MRI makes it possible to examine the aorta noninvasively without contrast medium or radiation exposure. As in CT, all portions of the aorta should be evaluated. Accurate caliber measurements can be performed on black-blood images. One disadvantage of black-blood imaging is its susceptibility to slow-flow artifacts, which can sometimes mimic thrombus and intimal flaps. For this reason, a bright-blood sequence (e. g., SSFP sequence) should be added so that an accurate assessment can be made (Fig. 13.12). Contrast-enhanced MRA permits three-dimensional visualization of the aorta and has almost completely replaced conventional angiography in aortic investigations. It should be noted, however, that MRA is a luminographic technique and, as such, can image only the perfused lumen; it cannot evaluate the aortic wall or mural thrombosis. For this reason, MRA should always be performed in conjunction with black- or bright-blood sequences.

When the diameter of the aorta is enlarged, the maximum diameter should be measured perpendicular to the main direction of blood flow using the centerline method. This can be difficult in the presence of aortic elongation and kinking, and errors may result owing to measurements made in tangential scans.
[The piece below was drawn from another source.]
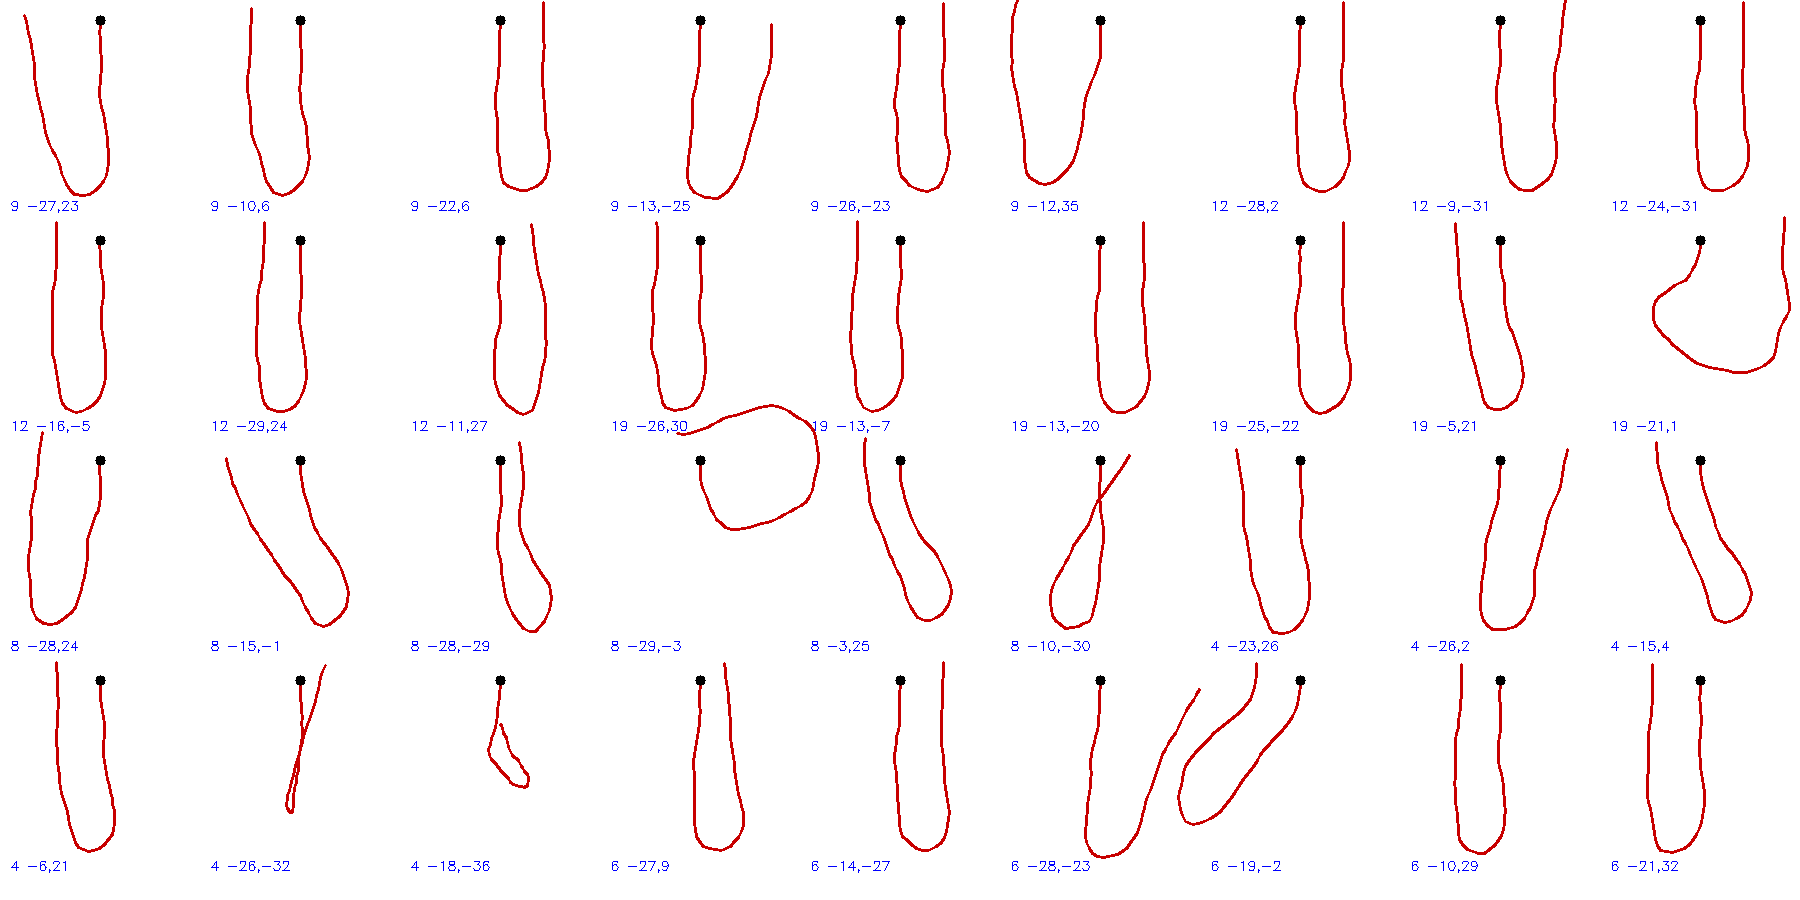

The slow blood-flow velocities in the aneurysm lumen may lead to spontaneous echo contrast as well as mural thrombus formation. The presence of spontaneous echo contrast and thrombi constitutes a significant risk factor for peripheral embolism. Luminographic techniques alone (conventional angiography and MRA) cannot accurately assess the maximum aortic diameter when mural thrombus is present. Often in the aorta it is difficult to distinguish between mural thrombus and intramural hematoma. This can be facilitated by evaluating wall thickening in relation to the aortic intima, which is frequently calcified or thickened in these patients. With mural thrombus, the calcified intima is located on the side opposite the aortic lumen. With intramural hematoma, on the other hand, bleeding into the media shifts the calcified intima toward the vessel lumen (luminal displacement of intimal calcium, Fig. 13.13).

Fig. 13.13 Contrast-enhanced CT in a patient with an intramural hematoma of the descending aorta. The intramural hemorrhage has caused luminal displacement of the calcified intima.